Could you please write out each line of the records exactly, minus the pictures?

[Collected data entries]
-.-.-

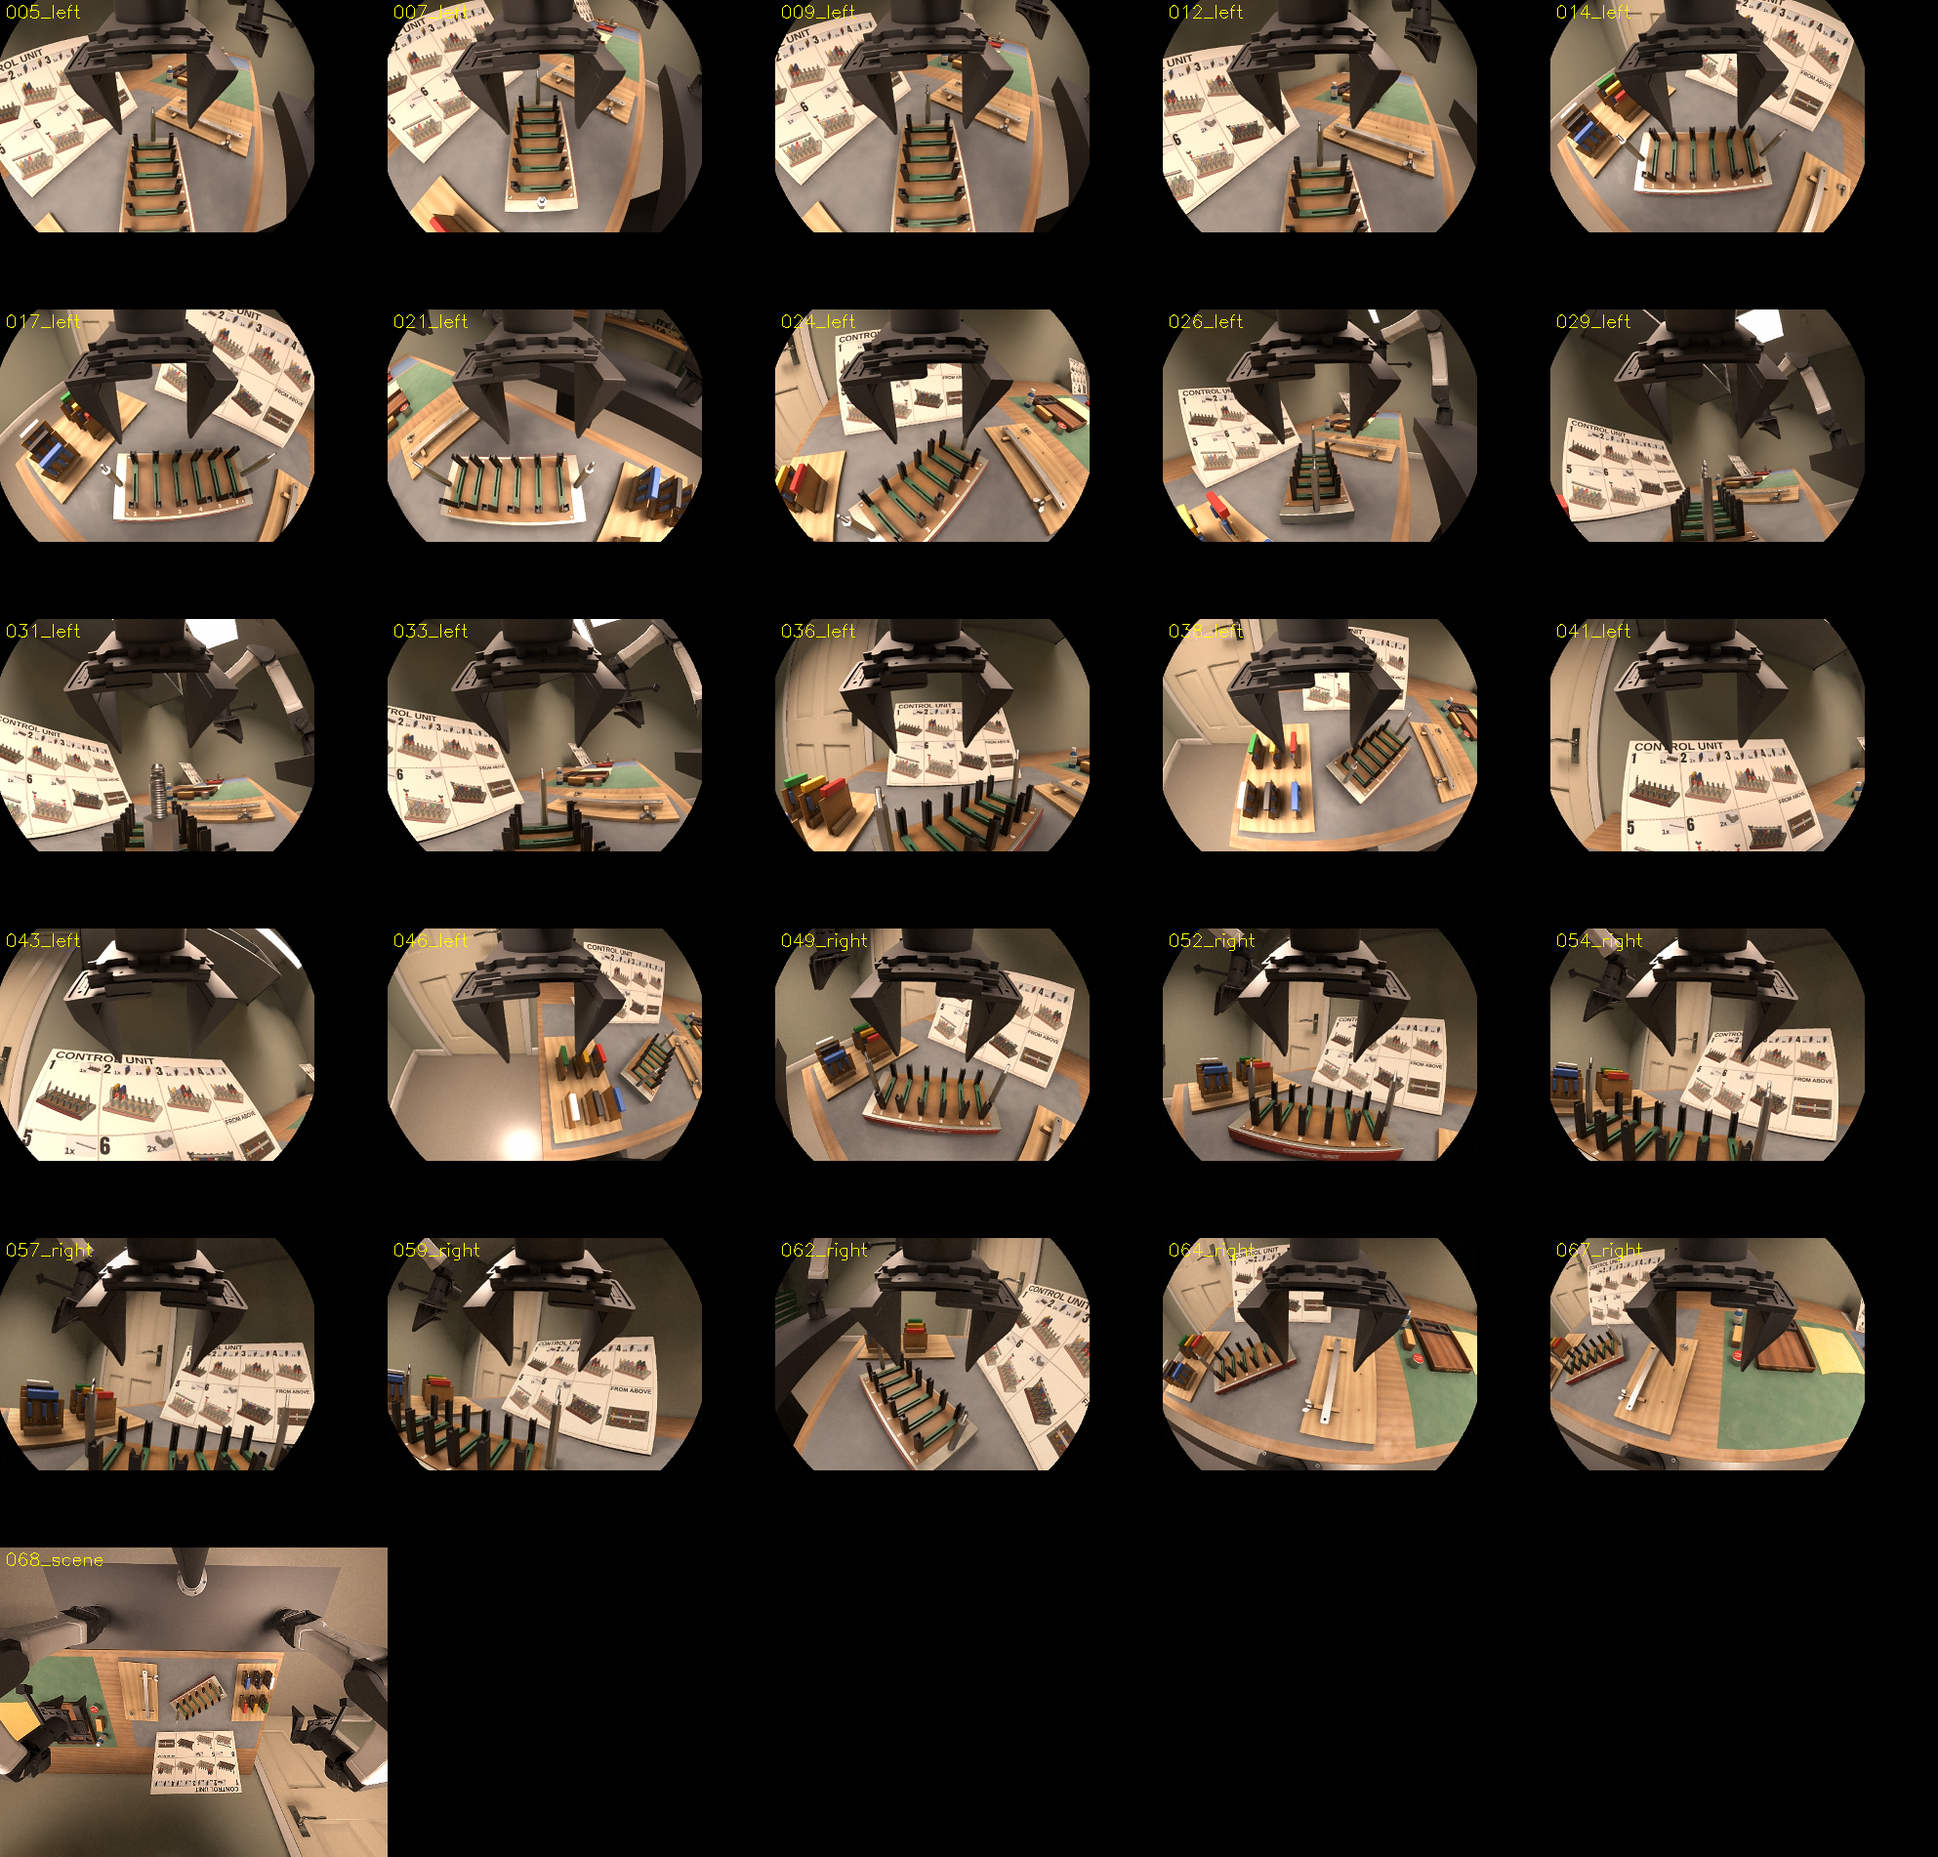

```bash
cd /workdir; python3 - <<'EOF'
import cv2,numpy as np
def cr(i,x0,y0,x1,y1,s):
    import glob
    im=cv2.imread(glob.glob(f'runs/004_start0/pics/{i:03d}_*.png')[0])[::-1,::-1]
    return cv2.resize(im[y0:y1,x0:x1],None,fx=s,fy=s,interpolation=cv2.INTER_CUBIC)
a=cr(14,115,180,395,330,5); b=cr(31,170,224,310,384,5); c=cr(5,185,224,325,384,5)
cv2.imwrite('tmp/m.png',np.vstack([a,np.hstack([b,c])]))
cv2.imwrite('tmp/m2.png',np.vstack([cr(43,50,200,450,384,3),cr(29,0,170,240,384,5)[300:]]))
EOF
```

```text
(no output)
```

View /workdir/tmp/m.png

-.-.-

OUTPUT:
```bash
cd /workdir; python3 - <<'EOF'
import cv2,numpy as np
def cr(i,x0,y0,x1,y1,s):
    import glob
    im=cv2.imread(glob.glob(f'runs/004_start0/pics/{i:03d}_*.png')[0])[::-1,::-1]
    return cv2.resize(im[y0:y1,x0:x1],None,fx=s,fy=s,interpolation=cv2.INTER_CUBIC)
a=cr(14,115,180,395,330,5); b=cr(31,170,224,310,384,5); c=cr(5,185,224,325,384,5)
cv2.imwrite('tmp/m.png',np.vstack([a,np.hstack([b,c])]))
cv2.imwrite('tmp/m2.png',np.vstack([cr(43,50,200,450,384,3),cr(29,0,170,240,384,5)[300:]]))
EOF
```

```text
(no output)
```

View /workdir/tmp/m.png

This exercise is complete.